The UCAR team's computer model, known as the Predictive Flux-transport Dynamo Model, draws on research by NCAR scientists indicating that the evolution of sunspots is caused by a current of plasma, or electrified gas, that circulates between the Sun's equator and its poles over a period of 17 to 22 years. This current acts like a conveyor belt of sunspots.

Solar storms are linked to twisted magnetic fields in the Sun that suddenly snap and release tremendous amounts of energy. They tend to occur near dark regions of concentrated magnetic fields, known as sunspots. The sunspot process begins with tightly concentrated magnetic field lines in the solar convection zone (the outermost layer of the Sun's interior). The field lines rise to the surface at low latitudes and form bipolar sunspots, which are regions of concentrated magnetic fields. When these sunspots decay, they imprint the moving plasma with a type of magnetic signature. As the plasma nears the poles, it sinks about 200,000 kilometers back into the convection zone and starts returning toward the equator at a speed of about one meter per second or slower. The increasingly concentrated fields become stretched and twisted by the internal rotation of the Sun as they near the equator, gradually becoming less stable than the surrounding plasma. This eventually causes coiled-up magnetic field lines to rise up, tear through the Sun's surface, and create new sunspots.

Figure Comparison

NCAR scientists have succeeded in simulating the intensity of the sunspot cycle by developing a new computer model of solar processes. This figure compares observations of the past 12 cycles (above) with model results that closely match the sunspot peaks (below). The intensity level is based on the amount of the Sun's visible hemisphere with sunspot activity.

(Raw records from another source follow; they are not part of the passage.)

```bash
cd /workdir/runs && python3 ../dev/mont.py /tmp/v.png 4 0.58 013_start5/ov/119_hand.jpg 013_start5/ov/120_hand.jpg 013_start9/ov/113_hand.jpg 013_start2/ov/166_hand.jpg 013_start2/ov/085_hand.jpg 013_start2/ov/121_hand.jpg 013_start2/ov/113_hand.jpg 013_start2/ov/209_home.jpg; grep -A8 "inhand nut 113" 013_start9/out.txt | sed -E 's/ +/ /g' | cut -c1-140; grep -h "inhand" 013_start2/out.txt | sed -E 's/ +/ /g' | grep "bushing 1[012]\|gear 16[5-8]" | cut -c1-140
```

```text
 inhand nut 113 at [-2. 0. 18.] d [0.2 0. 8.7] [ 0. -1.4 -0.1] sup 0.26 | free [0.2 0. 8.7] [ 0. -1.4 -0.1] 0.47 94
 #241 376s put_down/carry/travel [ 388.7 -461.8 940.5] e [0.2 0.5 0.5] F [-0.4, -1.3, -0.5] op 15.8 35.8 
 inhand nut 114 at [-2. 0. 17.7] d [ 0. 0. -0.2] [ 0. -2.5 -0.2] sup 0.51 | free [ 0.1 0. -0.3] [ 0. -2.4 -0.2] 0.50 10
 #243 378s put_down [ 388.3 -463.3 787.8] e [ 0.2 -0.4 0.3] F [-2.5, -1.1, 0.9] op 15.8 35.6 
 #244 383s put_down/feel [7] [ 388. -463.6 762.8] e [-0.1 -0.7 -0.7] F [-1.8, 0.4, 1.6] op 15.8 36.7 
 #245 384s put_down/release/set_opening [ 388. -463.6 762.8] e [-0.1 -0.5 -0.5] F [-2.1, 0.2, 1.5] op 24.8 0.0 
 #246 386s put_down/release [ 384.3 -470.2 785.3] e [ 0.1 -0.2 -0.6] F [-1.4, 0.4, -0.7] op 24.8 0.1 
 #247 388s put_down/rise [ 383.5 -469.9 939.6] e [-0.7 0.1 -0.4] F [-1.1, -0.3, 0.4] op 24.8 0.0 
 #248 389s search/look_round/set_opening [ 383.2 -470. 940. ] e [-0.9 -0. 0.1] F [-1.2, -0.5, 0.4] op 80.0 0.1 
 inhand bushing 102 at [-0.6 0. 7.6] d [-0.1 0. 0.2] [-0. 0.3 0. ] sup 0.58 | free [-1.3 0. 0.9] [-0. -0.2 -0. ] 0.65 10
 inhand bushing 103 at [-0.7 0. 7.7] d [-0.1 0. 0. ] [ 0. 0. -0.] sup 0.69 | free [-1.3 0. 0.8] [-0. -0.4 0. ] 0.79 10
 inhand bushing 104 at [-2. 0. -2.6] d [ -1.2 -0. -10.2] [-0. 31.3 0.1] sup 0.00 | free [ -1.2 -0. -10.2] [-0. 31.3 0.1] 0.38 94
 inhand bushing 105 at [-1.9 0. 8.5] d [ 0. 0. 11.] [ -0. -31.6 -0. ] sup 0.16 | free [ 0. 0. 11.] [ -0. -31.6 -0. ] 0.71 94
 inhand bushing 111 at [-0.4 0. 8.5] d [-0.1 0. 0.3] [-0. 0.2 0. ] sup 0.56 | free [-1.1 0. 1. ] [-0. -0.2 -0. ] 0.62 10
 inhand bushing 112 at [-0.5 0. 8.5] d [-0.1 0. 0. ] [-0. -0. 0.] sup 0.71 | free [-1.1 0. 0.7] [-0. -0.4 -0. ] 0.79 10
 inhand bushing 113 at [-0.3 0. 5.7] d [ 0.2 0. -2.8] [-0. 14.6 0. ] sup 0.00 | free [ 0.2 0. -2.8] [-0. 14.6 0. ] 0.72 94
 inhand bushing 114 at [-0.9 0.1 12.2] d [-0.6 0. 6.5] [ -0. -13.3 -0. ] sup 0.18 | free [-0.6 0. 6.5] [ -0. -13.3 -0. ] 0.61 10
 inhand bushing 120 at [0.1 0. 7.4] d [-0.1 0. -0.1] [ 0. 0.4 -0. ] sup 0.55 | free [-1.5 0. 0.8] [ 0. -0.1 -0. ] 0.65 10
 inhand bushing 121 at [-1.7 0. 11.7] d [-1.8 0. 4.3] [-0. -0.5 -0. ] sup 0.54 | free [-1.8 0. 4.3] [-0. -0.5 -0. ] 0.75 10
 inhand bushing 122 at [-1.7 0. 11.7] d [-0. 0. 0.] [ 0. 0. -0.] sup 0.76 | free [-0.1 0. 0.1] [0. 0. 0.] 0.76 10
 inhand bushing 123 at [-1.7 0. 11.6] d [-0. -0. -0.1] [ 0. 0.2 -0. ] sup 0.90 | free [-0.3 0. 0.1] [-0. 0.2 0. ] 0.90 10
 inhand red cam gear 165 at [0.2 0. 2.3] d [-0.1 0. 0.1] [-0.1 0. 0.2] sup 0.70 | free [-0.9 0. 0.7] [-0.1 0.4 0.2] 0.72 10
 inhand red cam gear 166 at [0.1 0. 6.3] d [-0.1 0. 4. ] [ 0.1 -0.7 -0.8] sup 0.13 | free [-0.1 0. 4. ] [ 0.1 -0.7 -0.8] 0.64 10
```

The NCAR team predicts the next cycle will be 30-50% more intense than the current cycle. (Figure by Mausumi Dikpati, Peter Gilman, and Giuliana de Toma, NCAR.)

The subsurface plasma flow used in the model has been verified with the relatively new technique of helioseismology, based on observations from both NSF– and NASA–supported instruments. This technique tracks sound waves reverberating inside the Sun to reveal details about the interior, much as a doctor might use an ultrasound to see inside a patient.

Predicting Cycles 24 and 25

The Predictive Flux-transport Dynamo Model is enabling NCAR scientists to predict that the next solar cycle, known as Cycle 24, will produce sunspots across an area slightly larger than 2.5% of the visible surface of the Sun. The scientists expect the cycle to begin in late 2007 or early 2008, which is about 6 to 12 months later than a cycle would normally start. Cycle 24 is likely to reach its peak about 2012.

By analyzing recent solar cycles, the scientists also hope to forecast sunspot activity two solar cycles, or 22 years, into the future. The NCAR team is planning in the next year to issue a forecast of Cycle 25, which will peak in the early 2020s.

"This is a significant breakthrough with important applications, especially for satellite-dependent sectors of society," explains NCAR scientist Peter Gilman.

The NCAR team received funding from the National Science Foundation and NASA’s Living with a Star program.